Ein Lieblingsgericht hat Harald Wohlfahrt nicht. Aber eine klare Koch-Philosophie. Und ein gutes Händchen für Koch-Talente.

Die Staffelübergabe von Philipp Stein an Daniele Tortomasi im Gourmetrestaurant Favorite war der Anlass für den sternedekorierten Koch, Mainz zu besuchen. Harald Wohlfahrt ist, laut eigenem Bekunden seit Jahren bestens bekannt mit der Hoteliers-Familie Barth, und hatte seinen ehemaligen Schützling aus der Schwarzwaldstube in der Traube Tonbach als den geeigneten Nachfolger für Philipp Stein empfohlen.

Daniele Tortomasi, 24 Jahre jung, ist gewillt in die Fußstapfen seines ehemaligen Mentors zu treten: Harald Wohlfahrt wurde für seine Koch-Philosophie und seine Koch-Leistung 25 Mal, von 1993 bis 2017, mit drei Michelin-Sternen gewürdigt.

DER MAINZER traf den Sternekoch in der Favorite zum Gespräch, um zu erkunden, wie eine solche Leistung gelingen kann.

harald wohlfahrt

Harald Wohlfahrt vergleicht seine Kochkunst mit der Musikkunst: Hier wie dort müsse aus dem Vorhandenen das Beste immer wieder neu komponiert werden.
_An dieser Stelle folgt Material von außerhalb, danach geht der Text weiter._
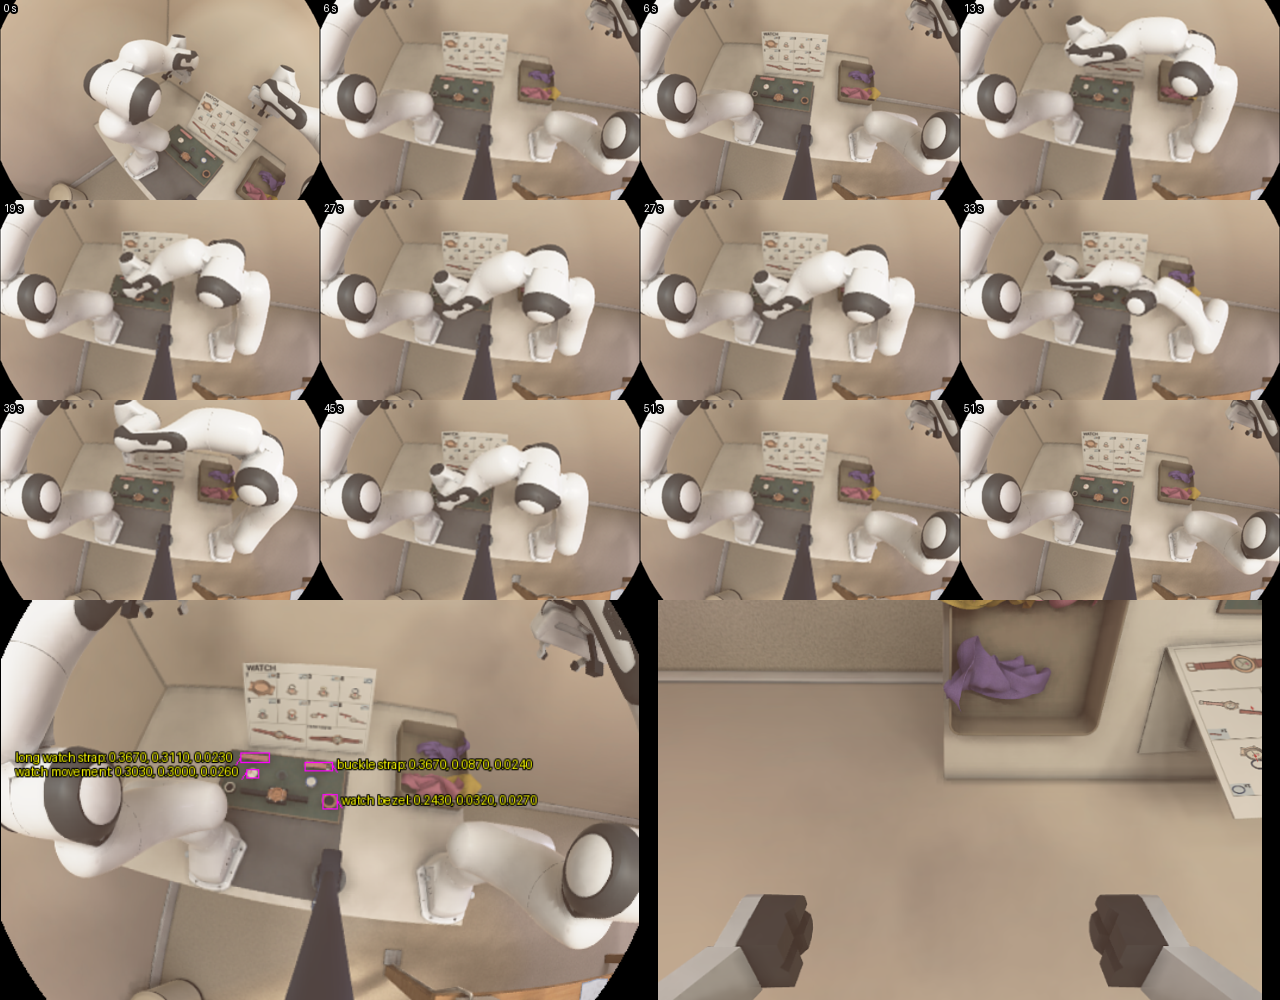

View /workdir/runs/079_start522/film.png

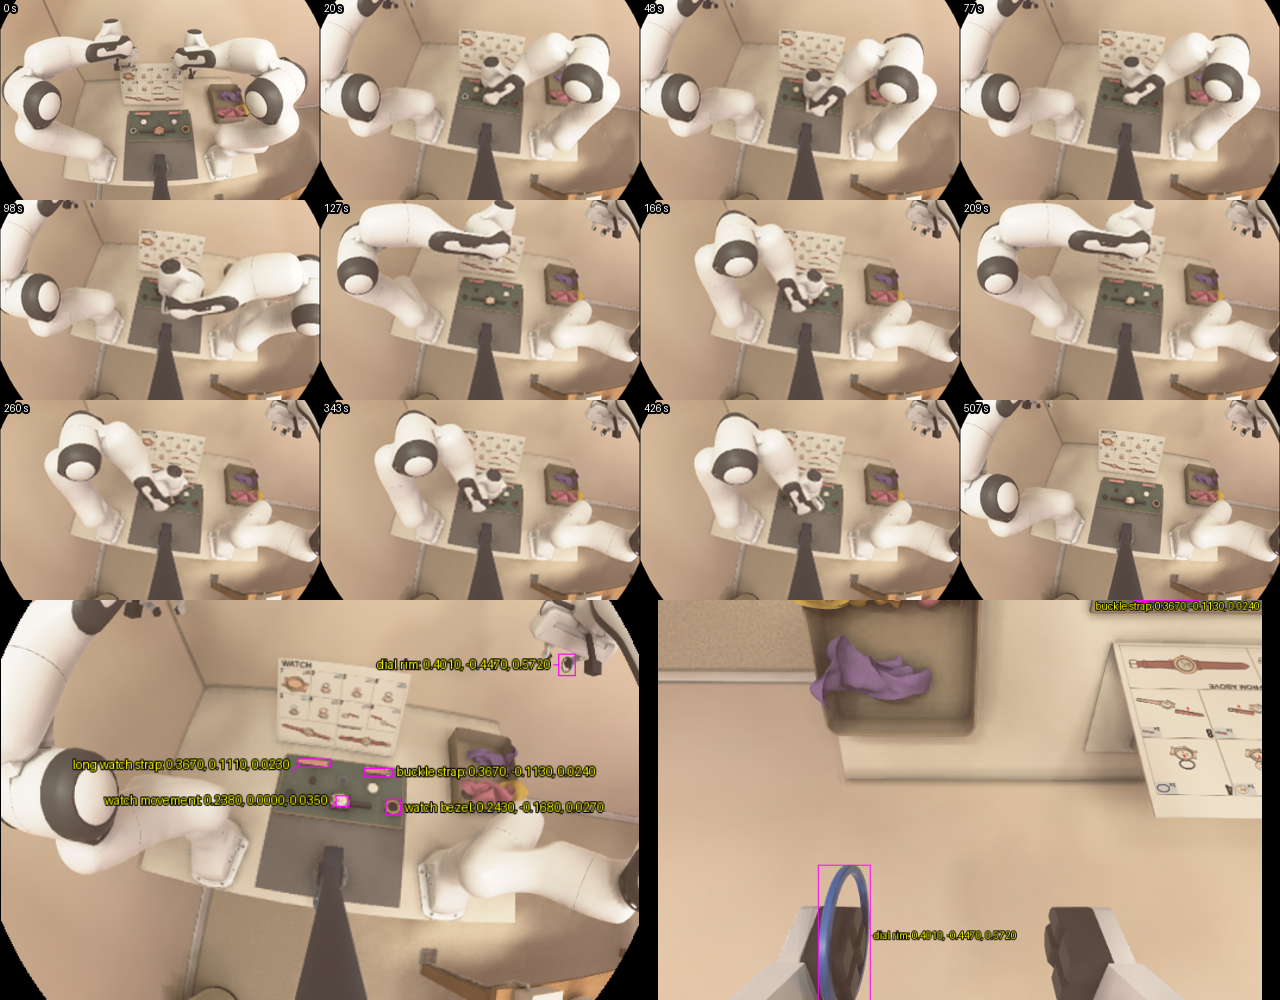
Wobei »das Vorhandene« in der Kochkunst von Wohlfahrt in erster Linie, Produkte aus der Natur sind. Im Frühjahr lasse z.B. ein blühender Mandelbaum an Mandelaroma denken – und die Gedanken kreisten um dessen möglichen Einsatz. In diesem Geschmacks-Denken müssten gewohnte Zusammenstellungen überprüft und hinterfragt werden, um Neues kreieren zu können. Diese »Koch-Philosophie« beruhe auf der Schulung des Geistes, Unbekanntes auszuprobieren und Bekanntes nicht instinktiv abzulehnen. Letzteres verdeutlicht Wohlfahrt am Beispiel von Aromen, wie Kümmel. Menschen, die Kümmel nicht mögen, werden eine Speise, in der dieses Gewürz verwendet wird, nicht probieren wollen.

Bedauerlich, nennt das Wohlfahrt, denn sie blockieren sich selbst, lassen sich eine, womöglich neue, Genusserfahrung entgehen. Zu dieser Philosophie passt Wohlfahrts Feststellung, er kenne kein Lieblingsgericht, er genieße alles.

Wiederum vergleichbar der Musikkunst interpretiert Wohlfahrt die Teamleistung eines »Küchen-Orchesters«: Der Dirigent als Küchenchef, der Routineaufgaben abgibt, aber Teamchef bleibt und seine Interpretation der Speisen mit seinem Team solange übt, bis es zu einem rundum harmonischen Geschmackserlebnis führt.